Naveen Jaspal, chief operating officer at online lettings agency Mashroom, said: “Under rules of the guarantor agreement, the guarantor is liable. However, we encourage tenants and landlords to communicate in order to avoid getting a guarantor involved.

“It should never get to this point as tenants should be transparent and tell the landlord at the earliest opportunity and landlords should be reasonable in working out a solution to avoid needing to get in touch with the guarantor.

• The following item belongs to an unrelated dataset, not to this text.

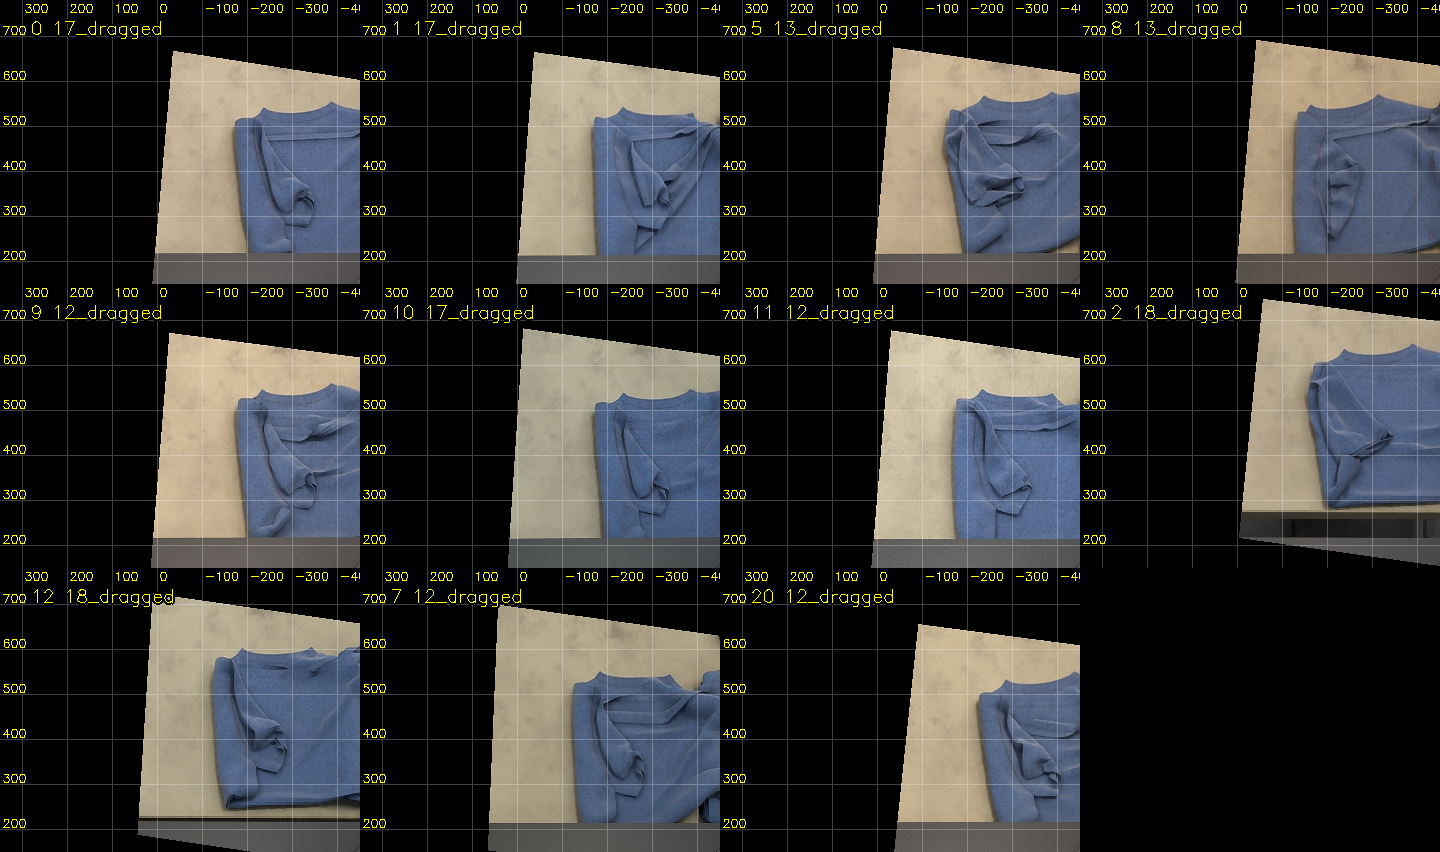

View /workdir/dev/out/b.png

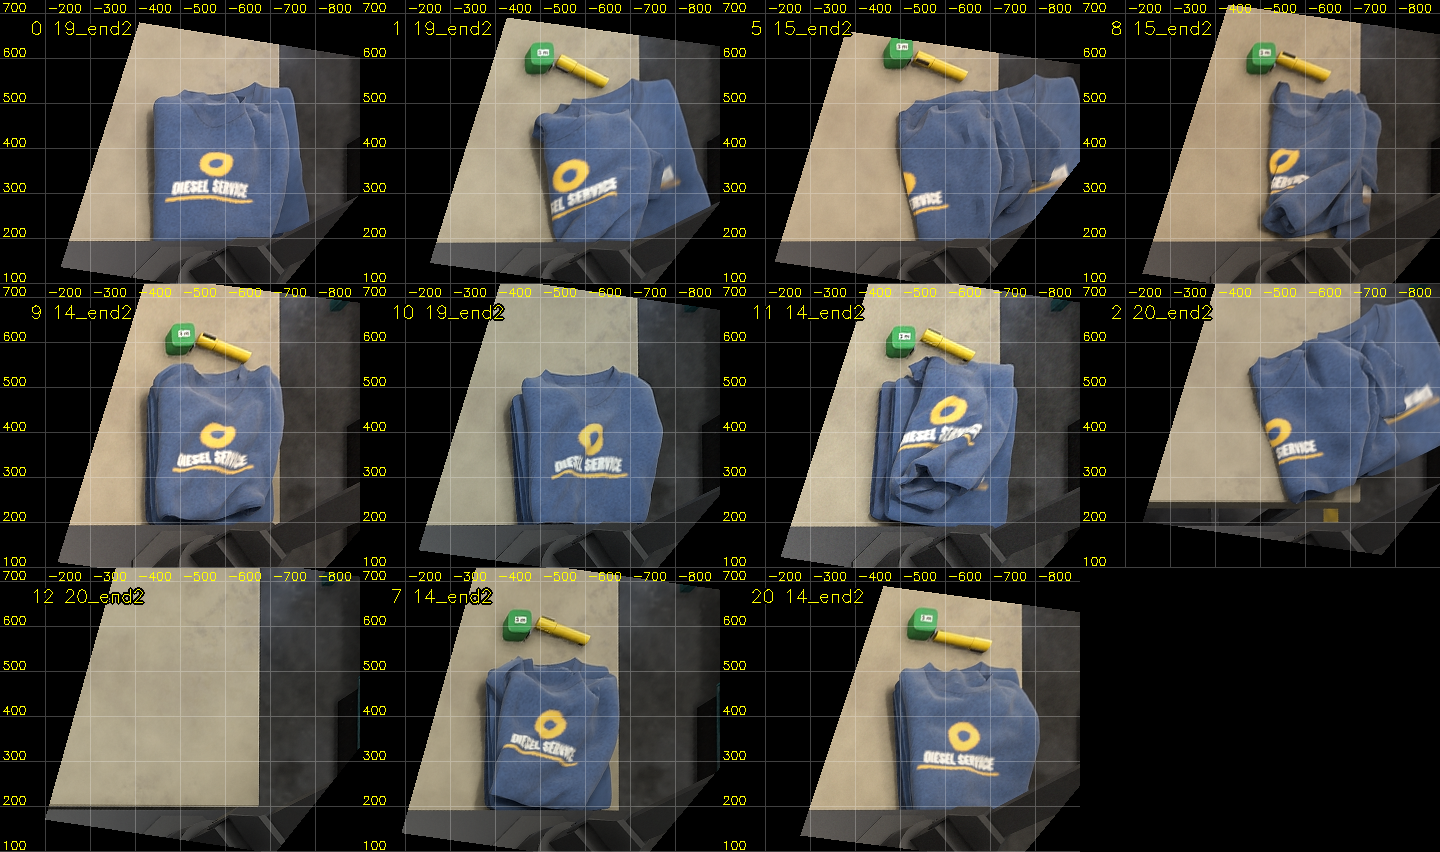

“If a landlord is taking a mortgage holiday and the tenant is at risk of falling into arrears, they should both come up with a payment agreement that reimburses the landlord when the tenant is in better financial health. But in this respect, early communication between tenants and landlords is crucial to solve this problem for both parties.”

Guarantor loans

Guarantors who have guaranteed loan repayments are in a better position. This is because anyone with a guarantor loan can apply for a payment holiday in the same way you can with a credit card or other type of loan.

Alastair Douglas, CEO of finance experts TotallyMoney, said: “When entering into a guarantor agreement, both the borrower and guarantor are legally responsible for making sure the loan gets repaid, and both credit ratings can be affected if either party fails to do so.

“However, with the pandemic having affected the financial lives of many, it won’t be unusual to see more situations where both the borrower and guarantor can no longer afford to repay. If this is you, you need to contact the lender to discuss your options. The FCA has introduced extra measures to help people deal with the financial effects of coronavirus and to ensure lenders treat customers fairly.

“In any case, it’s important you don’t just ignore the problem. Without an agreement in place, non-payment can appear on both credit files, lower credit scores, and make it much harder to get accepted for credit in the future.”

Guarantor lender offers the following guidance for borrowers struggling with payments: “For the vast majority of people, a reduced payment plan is the best solution as you will continue to pay off the balance of your loan. We will discuss the payment arrangement with your guarantor and ask if they may be able to help depending on their individual financial circumstances. We will always ensure they are aware of any arrangement that we agree with you.”

Looking ahead, it could be much more difficult to take out a guarantor loan in the future. One of the biggest guarantor loan firms, Amigo, has paused offering new loans until 2021 while it deals with a backlog of complaints.